If anything, because the environment they now find themselves in is much less intense, any lethargy on their end is magnified in commensurate manner. And that’s the point. The aggressiveness witnessed in life insurance agents is largely driven by the framework within which they operate. Effective sales management is one. The sales manager could be one that runs a tight ship and the reason for the aggressiveness. The aggressiveness could also be because, in insurance, measurement of sales is tracked obsessively. If you do not replicate this framework, it is unlikely you will get the same outcome. That aggressive salesperson you admire might have been built by the intense sales culture they came from—not because they are naturally effective across board.  Incidentally, football fanatics tell me this is the same reason why internationally acclaimed football players struggle to shine when playing for their home team.

The comfort paradox: when a salary slows them down

That aside, if the sales person is purely on commissions, for instance, their survival is a daily motivator. And so, the business owner reasons: “I sell phones (or plots, clothes, membership etc). My product is comparatively easier to sell. So, if I also give them a salary plus commissions then they will fly.” Logically, yes. In practice, what actually happens is that the salesperson heaves a mental sigh of relief, “Phew! At least here’s a salary and it meets my monthly basic needs. Now I can relax.” And he does.
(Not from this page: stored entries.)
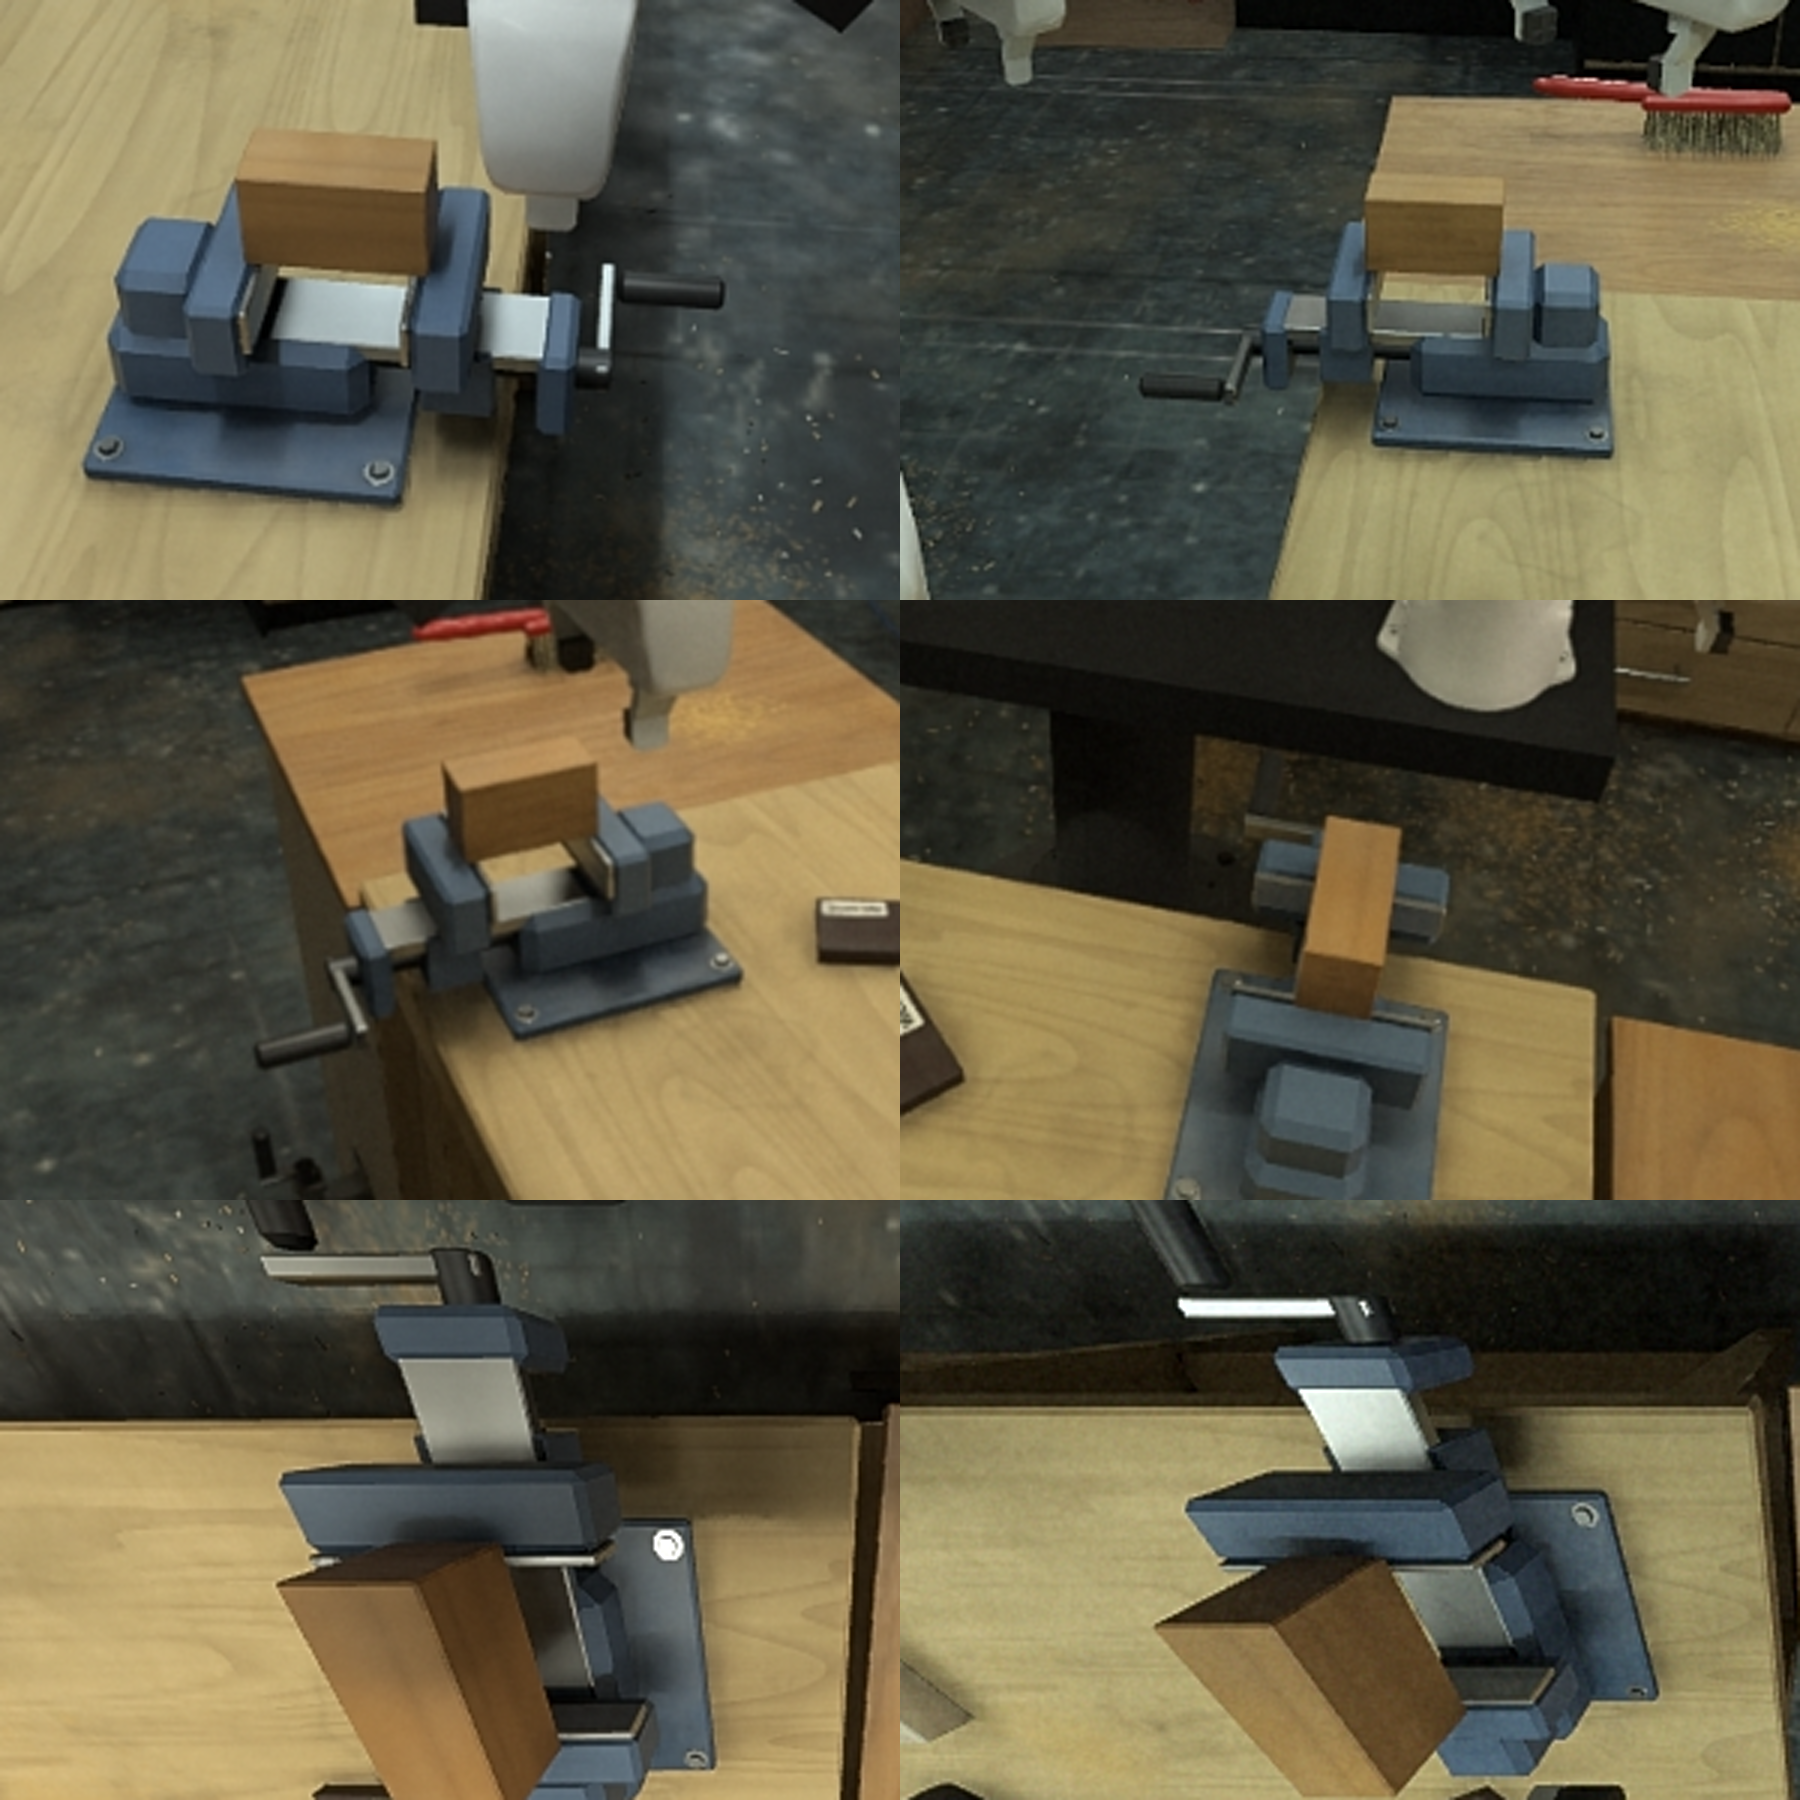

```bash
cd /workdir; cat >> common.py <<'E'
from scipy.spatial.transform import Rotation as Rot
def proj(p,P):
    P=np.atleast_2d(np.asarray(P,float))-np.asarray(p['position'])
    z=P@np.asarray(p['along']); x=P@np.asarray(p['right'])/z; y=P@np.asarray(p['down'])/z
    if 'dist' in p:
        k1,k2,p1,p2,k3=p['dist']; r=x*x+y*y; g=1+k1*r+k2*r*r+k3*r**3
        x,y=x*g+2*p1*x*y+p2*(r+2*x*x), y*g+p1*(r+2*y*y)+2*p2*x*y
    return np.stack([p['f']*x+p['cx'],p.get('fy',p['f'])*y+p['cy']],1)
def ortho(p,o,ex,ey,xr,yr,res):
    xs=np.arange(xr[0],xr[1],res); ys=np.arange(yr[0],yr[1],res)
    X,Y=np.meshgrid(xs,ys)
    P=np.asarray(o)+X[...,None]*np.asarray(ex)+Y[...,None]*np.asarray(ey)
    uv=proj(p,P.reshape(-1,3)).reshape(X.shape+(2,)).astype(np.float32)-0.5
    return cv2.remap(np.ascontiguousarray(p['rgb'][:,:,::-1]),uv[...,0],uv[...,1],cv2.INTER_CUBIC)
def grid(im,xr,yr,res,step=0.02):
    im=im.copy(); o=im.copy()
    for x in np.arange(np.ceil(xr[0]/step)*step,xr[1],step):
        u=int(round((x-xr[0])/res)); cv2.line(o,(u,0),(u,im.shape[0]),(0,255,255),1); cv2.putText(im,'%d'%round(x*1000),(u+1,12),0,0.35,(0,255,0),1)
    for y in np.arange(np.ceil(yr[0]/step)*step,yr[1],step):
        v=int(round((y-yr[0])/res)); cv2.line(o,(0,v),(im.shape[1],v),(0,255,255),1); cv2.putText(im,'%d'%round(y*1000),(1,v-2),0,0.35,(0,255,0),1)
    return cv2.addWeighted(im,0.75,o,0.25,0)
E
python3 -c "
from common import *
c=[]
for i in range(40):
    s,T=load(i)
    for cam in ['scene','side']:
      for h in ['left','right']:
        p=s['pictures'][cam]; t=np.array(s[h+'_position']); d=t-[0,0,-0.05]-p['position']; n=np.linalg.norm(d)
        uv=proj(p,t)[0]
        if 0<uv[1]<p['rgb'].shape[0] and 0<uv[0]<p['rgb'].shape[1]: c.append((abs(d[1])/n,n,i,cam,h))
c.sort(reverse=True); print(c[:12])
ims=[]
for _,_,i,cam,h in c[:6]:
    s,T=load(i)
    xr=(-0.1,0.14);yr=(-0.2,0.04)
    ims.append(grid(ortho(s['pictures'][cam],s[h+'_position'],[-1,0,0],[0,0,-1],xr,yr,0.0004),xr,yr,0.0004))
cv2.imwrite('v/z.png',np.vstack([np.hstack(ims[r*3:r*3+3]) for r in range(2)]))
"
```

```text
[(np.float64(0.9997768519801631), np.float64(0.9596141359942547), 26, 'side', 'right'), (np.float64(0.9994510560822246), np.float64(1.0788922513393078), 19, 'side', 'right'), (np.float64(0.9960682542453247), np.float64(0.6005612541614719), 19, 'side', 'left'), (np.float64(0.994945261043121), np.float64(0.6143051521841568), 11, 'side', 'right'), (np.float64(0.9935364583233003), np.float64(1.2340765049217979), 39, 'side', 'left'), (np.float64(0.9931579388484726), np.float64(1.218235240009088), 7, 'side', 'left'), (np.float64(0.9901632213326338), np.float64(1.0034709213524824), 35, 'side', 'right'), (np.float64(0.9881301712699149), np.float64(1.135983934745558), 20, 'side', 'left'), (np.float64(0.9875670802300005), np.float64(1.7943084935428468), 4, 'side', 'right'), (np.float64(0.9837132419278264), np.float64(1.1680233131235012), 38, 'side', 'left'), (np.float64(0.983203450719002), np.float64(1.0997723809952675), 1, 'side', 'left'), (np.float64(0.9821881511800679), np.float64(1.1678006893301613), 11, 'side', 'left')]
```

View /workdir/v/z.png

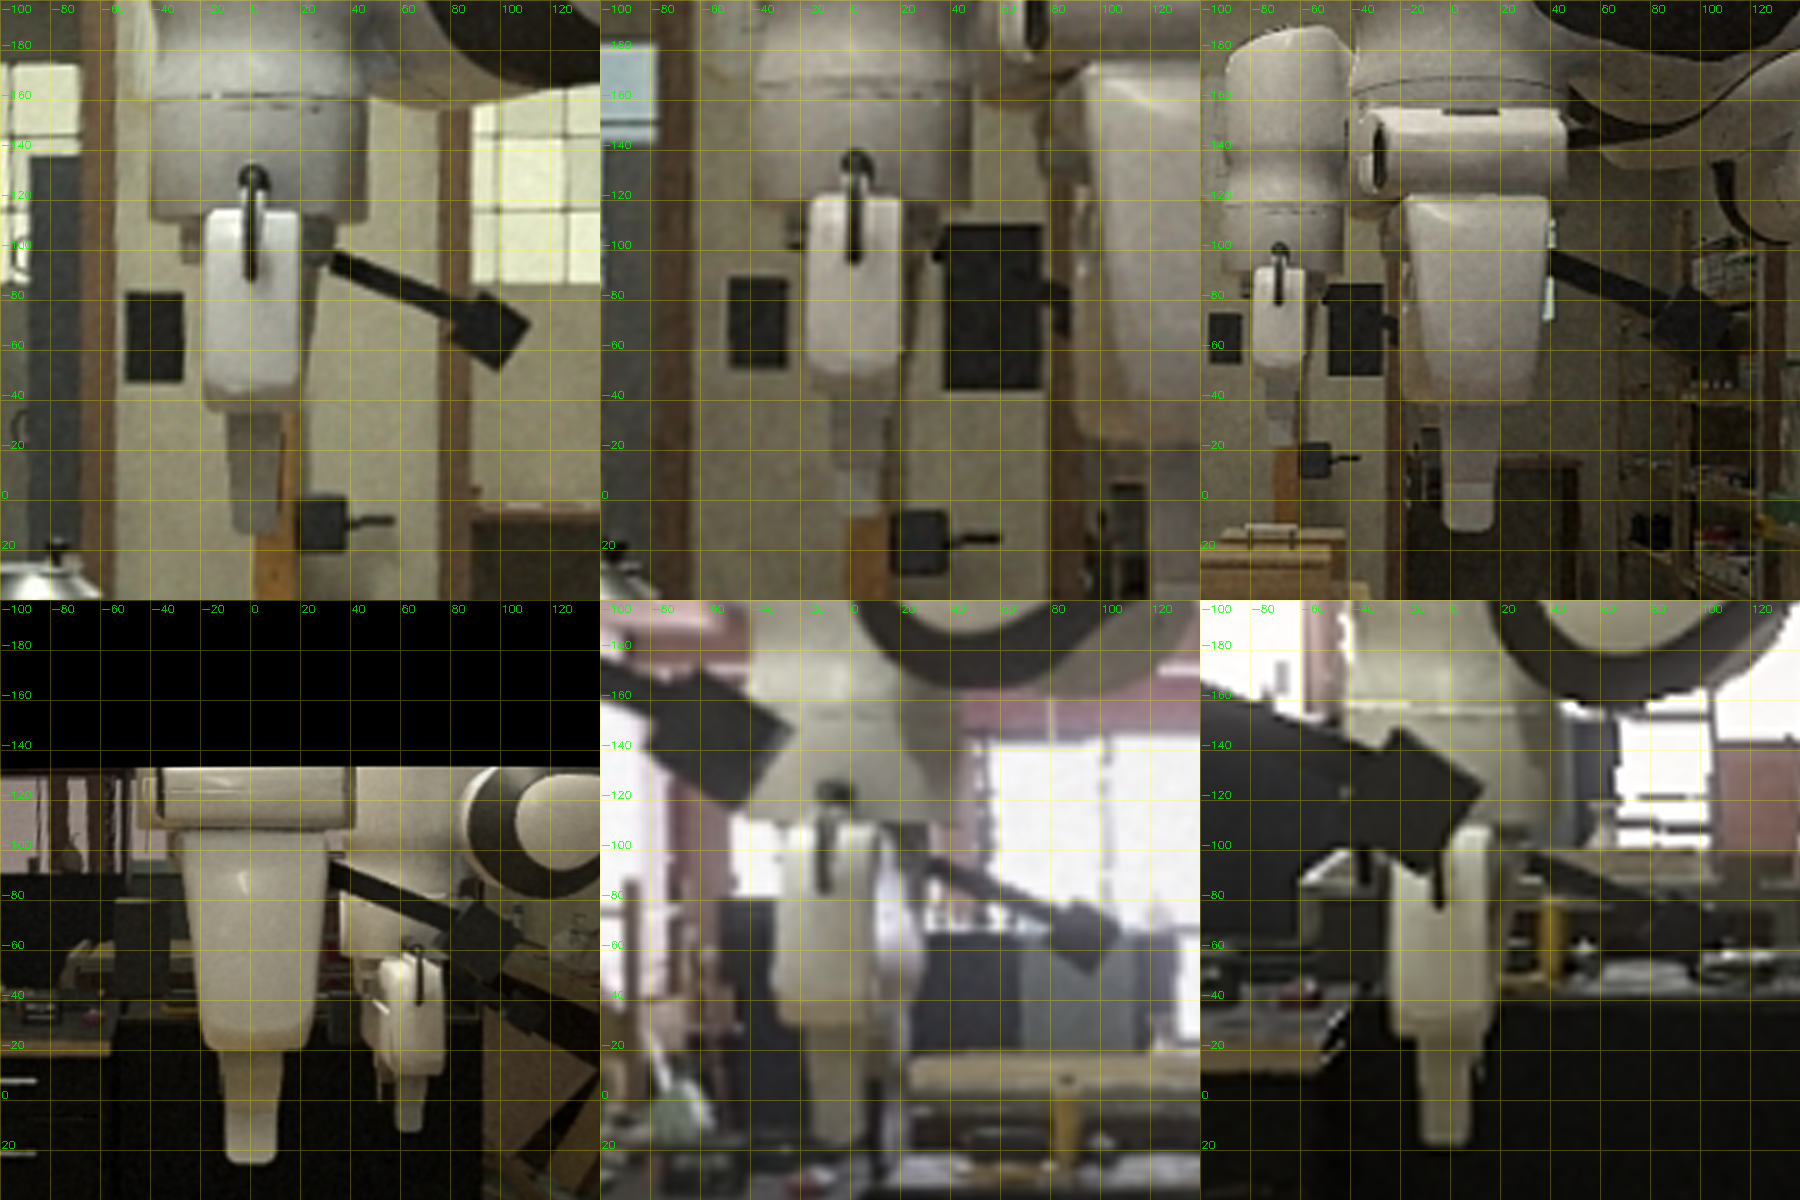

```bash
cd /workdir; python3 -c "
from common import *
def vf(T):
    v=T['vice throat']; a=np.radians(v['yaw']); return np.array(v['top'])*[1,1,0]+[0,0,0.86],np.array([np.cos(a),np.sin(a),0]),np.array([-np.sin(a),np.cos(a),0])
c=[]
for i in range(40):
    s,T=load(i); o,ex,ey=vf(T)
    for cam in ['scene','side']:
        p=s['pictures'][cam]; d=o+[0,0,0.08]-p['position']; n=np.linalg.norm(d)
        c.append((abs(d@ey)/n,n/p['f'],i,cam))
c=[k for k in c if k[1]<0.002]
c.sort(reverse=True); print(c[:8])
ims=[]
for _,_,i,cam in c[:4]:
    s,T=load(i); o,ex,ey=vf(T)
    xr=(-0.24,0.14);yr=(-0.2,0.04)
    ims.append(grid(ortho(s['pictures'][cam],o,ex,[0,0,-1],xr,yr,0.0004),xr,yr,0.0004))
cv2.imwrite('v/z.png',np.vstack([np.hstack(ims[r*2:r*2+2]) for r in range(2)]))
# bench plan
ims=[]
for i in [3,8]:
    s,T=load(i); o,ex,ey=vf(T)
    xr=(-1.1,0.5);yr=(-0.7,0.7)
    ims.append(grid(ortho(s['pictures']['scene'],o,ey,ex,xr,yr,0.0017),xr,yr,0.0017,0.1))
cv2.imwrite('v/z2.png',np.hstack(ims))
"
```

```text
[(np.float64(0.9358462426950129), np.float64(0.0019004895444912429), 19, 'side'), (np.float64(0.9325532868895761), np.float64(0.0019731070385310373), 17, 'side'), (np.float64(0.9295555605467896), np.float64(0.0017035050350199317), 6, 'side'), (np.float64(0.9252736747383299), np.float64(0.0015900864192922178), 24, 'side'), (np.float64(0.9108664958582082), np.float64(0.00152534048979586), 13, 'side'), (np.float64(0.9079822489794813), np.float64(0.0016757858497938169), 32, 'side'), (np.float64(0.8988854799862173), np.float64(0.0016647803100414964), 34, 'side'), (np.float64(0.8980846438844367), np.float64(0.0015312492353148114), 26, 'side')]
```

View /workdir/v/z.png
In fact, now that his basic needs are met, he will quickly forget this and start lamenting about something else. “Airtime is not enough. We should be using Uber not matatus. Back office is frustrating our sales. We…” At this point you then realize that, that lamenting is what his selling engine actually runs on. Simply because you have changed the product, you’ve only changed the body of the car. The faulty engine is still intact. Hire for the right skills.

Choose the salesperson, not the circumstance

So, before you recruit based on surface traits or assumptions about product difficulty, ask yourself this: Are you hiring a person with proven selling skill, or are you hoping your product will magically fix a sales problem that’s rooted in mindset, not merchandise? If a salesperson is struggling with their current product, changing the product won’t fix it. It may only expose what was broken all along.

Hire for the right skills. What to look out for when hiring a salesperson

Recruiters will tell you that almost half of recruiters sought by employers is for Sales roles. Sales also has the highest turnover in any institution. As a business owner, don’t just hire based on where someone comes from or what they seem to represent. Hire for the right skills.Ask: Did they truly sell, or did they merely survive? Are you hiring the person, or just the pressure they were under? If they are struggling there, they will struggle here too.

In your experience, have you ever recruited a sales person based on their perceived hustle, only to be disappointed? What did you learn?